The absurdity of not recognizing visionary social and political initiatives as modernist on a par with artistic and architectural innovation is illustrated by the Peckham Experiment in inter-war London. The project originated as a radical attempt to address the pressing problems created by the poor levels of exercise, fitness and health in working class Britain, a growing concern at a time when there was much talk of eugenic solutions to ‘degeneracy’ on the British left as well as the right. As a pilot, a purpose-built centre was opened in 1935 in a deprived area of South-East London, where for one shilling a week 950 families gained access to sports facilities, a swimming pool (illuminated by natural light – a remarkable innovation at the time), and health check-ups in a communal environment in stark contrast to the cramped, dark living conditions at the time. The building was designed by Sir William Owens, one of the few British architects at the time convinced that the engineering, function and aesthetics of a building should exist in harmony. The result was a major civic construction which not only reflected the influence of international modernism, but which can be seen as an early example of architectural determinism, the belief that new building and innovative design techniques could enhance the effectiveness of social experiments to create a better society. In her monograph devoted to the Peckham Experiment, Re-forming Britain, Elizabeth Darling describes the optimistic ethos created by the collaboration of doctors, architects, health experts and designers of sports facilities in the project as ‘social modernism’.50

Darling’s book reveals how reductionist it is to see architectural modernism as an episode in the history of aesthetics without taking into account the wave of social and political utopianism which spread throughout Europe after the First World War, bringing together artists, intellectuals, architects, town planners, industrialists, municipal authorities, educators and political activists in the determination to ‘make a new world’.51 A testament to this utopianism, and to the porous membranes between aesthetic, social and political innovation in this period is the catalogue produced to accompany the exhibition Modernism 1939–1945, with the revealing subtitle Designing a New World.52 Reading the excellent essays in this catalogue before looking at the vast array of objects with a social function included as examples of modernism, ranging from sanatoria to the Volkswagen, leaves the reader under no illusion that modernism embraces innovation far beyond the narrow spheres of aesthetics and design.
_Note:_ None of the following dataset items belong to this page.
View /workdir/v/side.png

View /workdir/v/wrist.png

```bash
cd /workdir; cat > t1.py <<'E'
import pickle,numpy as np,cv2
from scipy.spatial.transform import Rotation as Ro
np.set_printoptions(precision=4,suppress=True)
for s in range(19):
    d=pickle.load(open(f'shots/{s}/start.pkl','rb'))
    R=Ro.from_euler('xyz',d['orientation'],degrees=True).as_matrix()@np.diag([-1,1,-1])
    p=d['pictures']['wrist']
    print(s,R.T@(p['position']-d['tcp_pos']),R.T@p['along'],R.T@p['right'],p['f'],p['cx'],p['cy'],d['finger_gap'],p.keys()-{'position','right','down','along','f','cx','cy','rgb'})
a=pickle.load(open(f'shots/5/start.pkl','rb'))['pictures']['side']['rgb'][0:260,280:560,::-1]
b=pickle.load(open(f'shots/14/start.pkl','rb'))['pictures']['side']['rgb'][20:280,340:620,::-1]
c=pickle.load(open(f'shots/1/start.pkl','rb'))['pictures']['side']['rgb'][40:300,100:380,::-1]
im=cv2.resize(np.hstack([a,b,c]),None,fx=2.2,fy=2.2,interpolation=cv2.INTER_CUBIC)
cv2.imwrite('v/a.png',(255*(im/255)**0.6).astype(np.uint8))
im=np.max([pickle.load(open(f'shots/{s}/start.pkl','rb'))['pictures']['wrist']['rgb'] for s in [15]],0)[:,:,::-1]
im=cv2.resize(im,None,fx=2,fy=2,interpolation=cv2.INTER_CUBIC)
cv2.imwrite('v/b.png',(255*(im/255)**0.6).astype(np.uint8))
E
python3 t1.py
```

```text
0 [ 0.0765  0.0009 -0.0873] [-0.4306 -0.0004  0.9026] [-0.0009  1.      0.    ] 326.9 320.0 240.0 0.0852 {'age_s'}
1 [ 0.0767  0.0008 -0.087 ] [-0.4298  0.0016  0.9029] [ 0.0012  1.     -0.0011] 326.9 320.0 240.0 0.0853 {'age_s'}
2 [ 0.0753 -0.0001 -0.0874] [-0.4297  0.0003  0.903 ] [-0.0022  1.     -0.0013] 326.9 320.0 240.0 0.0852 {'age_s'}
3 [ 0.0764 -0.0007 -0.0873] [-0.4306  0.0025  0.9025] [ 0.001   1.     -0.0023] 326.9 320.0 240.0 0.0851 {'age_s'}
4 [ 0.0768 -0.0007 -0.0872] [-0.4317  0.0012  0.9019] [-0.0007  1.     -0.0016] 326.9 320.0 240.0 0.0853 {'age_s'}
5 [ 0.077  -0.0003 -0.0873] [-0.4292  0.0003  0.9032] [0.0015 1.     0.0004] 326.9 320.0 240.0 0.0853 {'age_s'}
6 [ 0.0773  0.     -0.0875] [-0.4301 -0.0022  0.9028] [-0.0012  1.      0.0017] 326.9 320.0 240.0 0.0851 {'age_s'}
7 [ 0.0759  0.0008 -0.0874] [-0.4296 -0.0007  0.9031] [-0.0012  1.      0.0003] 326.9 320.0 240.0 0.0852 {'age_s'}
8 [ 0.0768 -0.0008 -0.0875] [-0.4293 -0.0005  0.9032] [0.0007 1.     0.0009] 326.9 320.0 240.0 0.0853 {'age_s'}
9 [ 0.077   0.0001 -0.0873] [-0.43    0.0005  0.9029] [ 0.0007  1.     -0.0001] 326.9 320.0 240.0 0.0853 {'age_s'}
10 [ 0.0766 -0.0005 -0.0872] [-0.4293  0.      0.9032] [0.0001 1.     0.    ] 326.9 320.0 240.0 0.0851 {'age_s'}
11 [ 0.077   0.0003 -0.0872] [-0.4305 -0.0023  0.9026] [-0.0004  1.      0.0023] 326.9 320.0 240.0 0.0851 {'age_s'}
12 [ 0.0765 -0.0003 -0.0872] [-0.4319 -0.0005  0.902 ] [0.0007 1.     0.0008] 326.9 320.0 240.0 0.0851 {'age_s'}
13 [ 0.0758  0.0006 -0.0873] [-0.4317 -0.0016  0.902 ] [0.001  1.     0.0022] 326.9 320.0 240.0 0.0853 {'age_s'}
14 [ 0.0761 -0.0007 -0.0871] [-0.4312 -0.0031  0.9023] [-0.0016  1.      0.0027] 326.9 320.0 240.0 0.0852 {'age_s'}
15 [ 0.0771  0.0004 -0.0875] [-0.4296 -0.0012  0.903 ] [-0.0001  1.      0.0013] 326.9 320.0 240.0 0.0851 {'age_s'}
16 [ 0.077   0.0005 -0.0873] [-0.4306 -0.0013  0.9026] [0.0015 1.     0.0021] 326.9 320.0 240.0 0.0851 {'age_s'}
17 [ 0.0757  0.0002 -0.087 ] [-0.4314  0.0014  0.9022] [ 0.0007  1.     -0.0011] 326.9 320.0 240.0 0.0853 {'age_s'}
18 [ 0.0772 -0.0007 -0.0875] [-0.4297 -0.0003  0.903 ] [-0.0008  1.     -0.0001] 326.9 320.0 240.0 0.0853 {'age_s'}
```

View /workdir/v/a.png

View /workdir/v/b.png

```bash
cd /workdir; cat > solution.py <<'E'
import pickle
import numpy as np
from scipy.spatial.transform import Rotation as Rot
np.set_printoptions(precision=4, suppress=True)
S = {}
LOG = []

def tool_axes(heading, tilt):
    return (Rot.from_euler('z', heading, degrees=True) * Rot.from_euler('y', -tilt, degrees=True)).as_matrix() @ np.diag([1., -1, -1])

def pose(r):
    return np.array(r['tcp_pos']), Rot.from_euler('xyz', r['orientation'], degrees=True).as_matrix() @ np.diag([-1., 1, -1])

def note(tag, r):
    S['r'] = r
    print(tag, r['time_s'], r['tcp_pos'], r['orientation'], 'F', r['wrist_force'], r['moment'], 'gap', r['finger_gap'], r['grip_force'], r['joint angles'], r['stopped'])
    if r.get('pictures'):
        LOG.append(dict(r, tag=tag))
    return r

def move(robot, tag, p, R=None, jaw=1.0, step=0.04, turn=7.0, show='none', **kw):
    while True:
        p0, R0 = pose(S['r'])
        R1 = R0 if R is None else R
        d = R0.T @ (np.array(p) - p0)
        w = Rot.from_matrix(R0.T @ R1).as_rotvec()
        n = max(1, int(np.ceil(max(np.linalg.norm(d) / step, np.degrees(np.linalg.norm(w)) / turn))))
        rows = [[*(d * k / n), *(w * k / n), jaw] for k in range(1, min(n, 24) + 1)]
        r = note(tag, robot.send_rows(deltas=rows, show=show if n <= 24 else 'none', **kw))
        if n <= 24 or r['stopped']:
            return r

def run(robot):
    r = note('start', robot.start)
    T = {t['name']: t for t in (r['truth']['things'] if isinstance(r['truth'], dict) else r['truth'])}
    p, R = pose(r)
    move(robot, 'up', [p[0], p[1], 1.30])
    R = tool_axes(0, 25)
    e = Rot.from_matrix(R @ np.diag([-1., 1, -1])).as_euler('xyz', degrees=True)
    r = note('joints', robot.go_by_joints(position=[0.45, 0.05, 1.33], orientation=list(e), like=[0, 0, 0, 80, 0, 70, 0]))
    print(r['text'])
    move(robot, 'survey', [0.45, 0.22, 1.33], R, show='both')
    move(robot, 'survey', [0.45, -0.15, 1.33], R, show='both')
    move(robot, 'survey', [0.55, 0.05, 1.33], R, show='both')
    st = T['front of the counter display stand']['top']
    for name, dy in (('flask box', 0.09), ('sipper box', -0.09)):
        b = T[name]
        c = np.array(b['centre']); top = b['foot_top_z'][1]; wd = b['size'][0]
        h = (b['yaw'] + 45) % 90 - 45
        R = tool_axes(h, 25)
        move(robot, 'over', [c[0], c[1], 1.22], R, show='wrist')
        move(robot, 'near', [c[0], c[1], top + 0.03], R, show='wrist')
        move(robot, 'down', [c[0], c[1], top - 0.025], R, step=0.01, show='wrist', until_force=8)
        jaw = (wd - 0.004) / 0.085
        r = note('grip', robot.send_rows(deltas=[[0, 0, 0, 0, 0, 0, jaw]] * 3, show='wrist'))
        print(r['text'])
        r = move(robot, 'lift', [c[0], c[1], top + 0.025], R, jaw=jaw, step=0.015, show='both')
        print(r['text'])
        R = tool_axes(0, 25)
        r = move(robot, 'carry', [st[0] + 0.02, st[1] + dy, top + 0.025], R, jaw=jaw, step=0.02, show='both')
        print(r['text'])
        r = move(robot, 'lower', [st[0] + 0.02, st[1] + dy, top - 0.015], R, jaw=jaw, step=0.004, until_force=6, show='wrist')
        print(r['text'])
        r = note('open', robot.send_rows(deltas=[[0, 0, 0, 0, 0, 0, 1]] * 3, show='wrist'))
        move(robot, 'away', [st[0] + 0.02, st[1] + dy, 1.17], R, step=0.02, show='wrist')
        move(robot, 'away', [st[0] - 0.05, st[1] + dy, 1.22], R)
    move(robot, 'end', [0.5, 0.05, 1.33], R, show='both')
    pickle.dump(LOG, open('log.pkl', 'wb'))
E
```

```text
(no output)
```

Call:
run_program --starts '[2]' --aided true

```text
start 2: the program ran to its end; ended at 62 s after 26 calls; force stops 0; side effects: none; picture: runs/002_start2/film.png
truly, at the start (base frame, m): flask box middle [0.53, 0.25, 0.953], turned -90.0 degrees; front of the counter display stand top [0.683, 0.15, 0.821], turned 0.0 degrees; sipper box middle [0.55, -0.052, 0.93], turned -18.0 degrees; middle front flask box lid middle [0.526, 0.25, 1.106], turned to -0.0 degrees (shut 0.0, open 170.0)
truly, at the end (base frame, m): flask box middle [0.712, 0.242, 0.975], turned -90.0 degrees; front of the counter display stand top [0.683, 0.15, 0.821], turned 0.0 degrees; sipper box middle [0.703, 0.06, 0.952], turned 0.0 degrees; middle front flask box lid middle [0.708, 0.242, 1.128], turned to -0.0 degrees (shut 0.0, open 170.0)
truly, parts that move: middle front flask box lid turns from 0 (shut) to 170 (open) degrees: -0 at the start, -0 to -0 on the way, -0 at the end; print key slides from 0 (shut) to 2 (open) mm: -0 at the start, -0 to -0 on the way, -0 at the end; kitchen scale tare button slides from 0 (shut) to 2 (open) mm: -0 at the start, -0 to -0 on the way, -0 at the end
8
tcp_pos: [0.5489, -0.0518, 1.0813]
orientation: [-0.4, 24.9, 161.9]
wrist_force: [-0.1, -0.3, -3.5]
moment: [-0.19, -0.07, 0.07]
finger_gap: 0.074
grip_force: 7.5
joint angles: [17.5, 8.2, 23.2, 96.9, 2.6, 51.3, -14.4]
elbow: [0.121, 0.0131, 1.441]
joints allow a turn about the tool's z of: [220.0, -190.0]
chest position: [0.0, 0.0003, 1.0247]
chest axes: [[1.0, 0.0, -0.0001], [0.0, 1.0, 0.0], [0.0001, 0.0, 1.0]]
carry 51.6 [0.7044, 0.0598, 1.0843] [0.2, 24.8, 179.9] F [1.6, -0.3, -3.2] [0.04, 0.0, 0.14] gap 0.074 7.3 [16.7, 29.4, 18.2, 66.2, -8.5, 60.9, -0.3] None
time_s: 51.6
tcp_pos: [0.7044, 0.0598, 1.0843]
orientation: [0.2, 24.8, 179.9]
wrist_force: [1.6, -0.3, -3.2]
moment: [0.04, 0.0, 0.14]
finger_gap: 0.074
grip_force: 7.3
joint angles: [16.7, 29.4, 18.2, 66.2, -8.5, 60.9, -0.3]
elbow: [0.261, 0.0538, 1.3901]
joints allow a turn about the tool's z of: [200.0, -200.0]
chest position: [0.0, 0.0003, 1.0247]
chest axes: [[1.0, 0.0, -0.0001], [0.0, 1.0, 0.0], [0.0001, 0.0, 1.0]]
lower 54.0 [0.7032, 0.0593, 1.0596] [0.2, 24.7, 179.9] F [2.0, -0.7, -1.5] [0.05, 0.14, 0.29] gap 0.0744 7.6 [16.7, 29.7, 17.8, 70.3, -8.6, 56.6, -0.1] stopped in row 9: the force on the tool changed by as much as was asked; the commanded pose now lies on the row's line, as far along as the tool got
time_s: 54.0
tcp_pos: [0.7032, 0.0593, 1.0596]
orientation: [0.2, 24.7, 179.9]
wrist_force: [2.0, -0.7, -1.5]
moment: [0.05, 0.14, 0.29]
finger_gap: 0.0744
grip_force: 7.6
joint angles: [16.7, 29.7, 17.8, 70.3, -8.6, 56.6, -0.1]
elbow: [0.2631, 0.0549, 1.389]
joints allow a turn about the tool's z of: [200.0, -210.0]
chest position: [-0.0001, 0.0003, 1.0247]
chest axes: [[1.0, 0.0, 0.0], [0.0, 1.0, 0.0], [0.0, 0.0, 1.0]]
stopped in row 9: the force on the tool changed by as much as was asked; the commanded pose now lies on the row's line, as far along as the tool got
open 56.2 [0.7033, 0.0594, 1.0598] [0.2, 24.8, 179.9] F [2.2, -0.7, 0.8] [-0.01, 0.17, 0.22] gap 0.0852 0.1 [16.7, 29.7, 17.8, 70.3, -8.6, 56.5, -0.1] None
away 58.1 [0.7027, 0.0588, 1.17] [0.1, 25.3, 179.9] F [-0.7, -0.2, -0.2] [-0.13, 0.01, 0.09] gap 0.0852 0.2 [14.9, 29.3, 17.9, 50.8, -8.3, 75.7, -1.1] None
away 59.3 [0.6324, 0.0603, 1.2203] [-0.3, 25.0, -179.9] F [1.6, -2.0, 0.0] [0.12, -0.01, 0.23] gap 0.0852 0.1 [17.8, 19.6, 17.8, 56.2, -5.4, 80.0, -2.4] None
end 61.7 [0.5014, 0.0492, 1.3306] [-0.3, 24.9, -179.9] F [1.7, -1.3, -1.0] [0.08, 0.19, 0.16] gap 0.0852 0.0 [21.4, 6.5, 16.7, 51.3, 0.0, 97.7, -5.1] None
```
The exhibition’s curator, Christopher Wilk, himself draws attention to this fact in his introductory essay where he stresses just how many cities generated their own modernist experiments:

All these sites were stages for an espousal of the new and, often an equally vociferous rejection of history and tradition; a utopian desire to create a better world, to reinvent the world from scratch; an almost messianic belief in the power and potential of the machine and industrial technology. … All these principles were frequently combined with social and political beliefs (largely left-leaning) which held that art and design could, and should, transform society.53

And yet even this striking expansion of the scope of the term ‘modernism’, particularly remarkable for the curator of an exhibition held in a museum of the decorative arts and design, did not go far enough. Firstly, as the quotation from Wilk itself suggests, the link of the ideologies of the Bolshevik and socialist left with modernism was fully documented in the exhibition. Yet there was only the most grudging and partial concession to the capacity of the nationalist and fascist right to produce modernist artefacts and little understanding of the possibility that the extreme right could have a radically futural dynamic despite its mythicization of the past. In fact, David Crowley’s essay ‘Nationalist Modernisms’ betrays considerable confusion about the temporality of fascism, giving the reader no clear indication of whether it should be seen as backward- or forward-looking in its relationship to modernity. Significantly, he cites conflicting sources on the topic with no attempt to resolve the contradiction.54 Secondly, modernism is still conceived by Wilks in the exhibition artefacts as primarily an aesthetic category, with ancillary phenomena in other spheres. The essays in the catalogue thus collectively fall well short of visualizing the mythic core of modernism as a drive towards innovation and renewal which can manifest itself in any sphere of intellectual, artistic, social, economic, scientific, political, or cultural production, in the extreme left, extreme right or reformist centre. Nor does it focus on the paradox that modernism can express itself both as an agent of societal change, but equally well without the goal of transforming the world beyond the artist’s or intellectual’s private experiential horizon.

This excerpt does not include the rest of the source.